RIO DE JANEIRO, Brazil - As U.S. warplanes pounded faraway Libya, President Barack Obama praised Brazil's transition from dictatorship to democracy as a model for the Arab world where decades of stability enforced by strongmen is giving way to an uncertain but potentially brighter future.

The president spoke from a theatre in a historic Rio de Janeiro square where a 1984 protest set the stage for the eventual end of a 20-year military dictatorship.

He said those protesters showed how a popular revolt could produce a thriving democracy. And without specifically mentioning the military action he authorized just a day ago in Libya, the president drew a connection to the events there and throughout the Middle East.

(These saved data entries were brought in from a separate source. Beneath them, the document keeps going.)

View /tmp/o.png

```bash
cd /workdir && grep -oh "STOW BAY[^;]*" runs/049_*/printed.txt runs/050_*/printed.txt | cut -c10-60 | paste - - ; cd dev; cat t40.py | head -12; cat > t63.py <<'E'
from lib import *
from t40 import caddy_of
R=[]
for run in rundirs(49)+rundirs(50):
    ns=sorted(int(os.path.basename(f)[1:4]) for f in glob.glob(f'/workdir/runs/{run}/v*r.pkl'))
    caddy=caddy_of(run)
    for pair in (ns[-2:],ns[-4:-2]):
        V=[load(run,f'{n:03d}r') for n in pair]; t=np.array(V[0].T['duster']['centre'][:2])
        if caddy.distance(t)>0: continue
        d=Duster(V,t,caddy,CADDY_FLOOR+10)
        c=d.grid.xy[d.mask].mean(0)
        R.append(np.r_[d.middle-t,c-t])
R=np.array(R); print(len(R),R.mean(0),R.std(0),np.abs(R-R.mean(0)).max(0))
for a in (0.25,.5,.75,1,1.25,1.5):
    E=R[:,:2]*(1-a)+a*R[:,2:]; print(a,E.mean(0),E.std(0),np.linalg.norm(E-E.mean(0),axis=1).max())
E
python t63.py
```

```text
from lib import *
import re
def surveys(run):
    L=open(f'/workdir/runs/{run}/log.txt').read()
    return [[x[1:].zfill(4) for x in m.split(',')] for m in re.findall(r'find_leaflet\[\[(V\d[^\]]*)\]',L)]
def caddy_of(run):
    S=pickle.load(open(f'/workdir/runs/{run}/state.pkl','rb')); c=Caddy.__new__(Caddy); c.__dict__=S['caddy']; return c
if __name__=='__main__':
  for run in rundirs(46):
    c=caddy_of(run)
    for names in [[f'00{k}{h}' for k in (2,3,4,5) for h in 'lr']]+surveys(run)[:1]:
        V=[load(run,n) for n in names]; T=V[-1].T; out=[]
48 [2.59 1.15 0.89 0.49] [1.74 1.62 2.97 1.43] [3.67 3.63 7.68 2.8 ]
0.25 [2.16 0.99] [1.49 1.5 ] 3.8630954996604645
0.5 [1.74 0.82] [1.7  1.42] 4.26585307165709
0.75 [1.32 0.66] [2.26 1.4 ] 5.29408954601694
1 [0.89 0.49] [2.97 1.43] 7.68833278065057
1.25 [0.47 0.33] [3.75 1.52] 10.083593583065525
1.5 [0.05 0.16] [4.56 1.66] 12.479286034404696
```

"We've seen the people of Libya take a courageous stand against a regime determined to brutalize its own citizens. Across the region, we have seen young people rise up -- a new generation demanding the right to determine their own future," the president said.

"From the beginning, we have made clear that the change they seek must be driven by their own people. But as two nations who have struggled over many generations to perfect our own democracies, the United States and Brazil know that the future of the Arab world will be determined by its people."

The events in Libya had threatened to overshadow Obama's three-country, five-day Latin American tour, so Obama sought on Sunday to use Brazil's own history to illuminate what's happening halfway around the world.

The president, speaking on day two of his trip, underscored that the people of Brazil determined the country's future, as he said must happen in the Middle East. It's a message Obama has conveyed ever since Tunisia's uprising in January set off a chain reaction through Egypt and to Libya.

With the U.S. now involved in military action to enforce an internationally authorized no-fly zone over Libya Obama wants to be particularly clear to his audience back home that the U.S. will not write the final chapter in that country, or any other. He's insisted there will be no American ground troops in Libya.

"No one can say for certain how this change will end, but I do know that change is not something that we should fear," the president said.

"That is the example of Brazil. Brazil -- a country that shows that a dictatorship can become a thriving democracy. Brazil -- a country that shows democracy delivers both freedom and opportunity to its people. Brazil -- a country that shows how a call for change that starts in the streets can transform a city, a country, and the world."

Brazil was ruled by a military dictatorship from 1964-85, a regime that was eased from power not by a sharp, violent revolution, but through a long, massive popular movement of peaceful protest and strikes led in large part by labour unions and dissident political groups.

Brazil is now enjoying one of the strongest democratic moments in its political history, and analysts have lauded the quality of its leadership during the last 16 years under former Presidents Fernando Henrique Cardoso and Luiz Inacio Lula da Silva.

New President Dilma Rousseff, the nation's first female leader, who took power in January, was a key member of a Marxist militant group that battled against the dictatorship.

Obama, who met Saturday with Rousseff, repeated that he hoped to strengthen ties between the two countries. Brazil large and vibrant economy stands out in the region.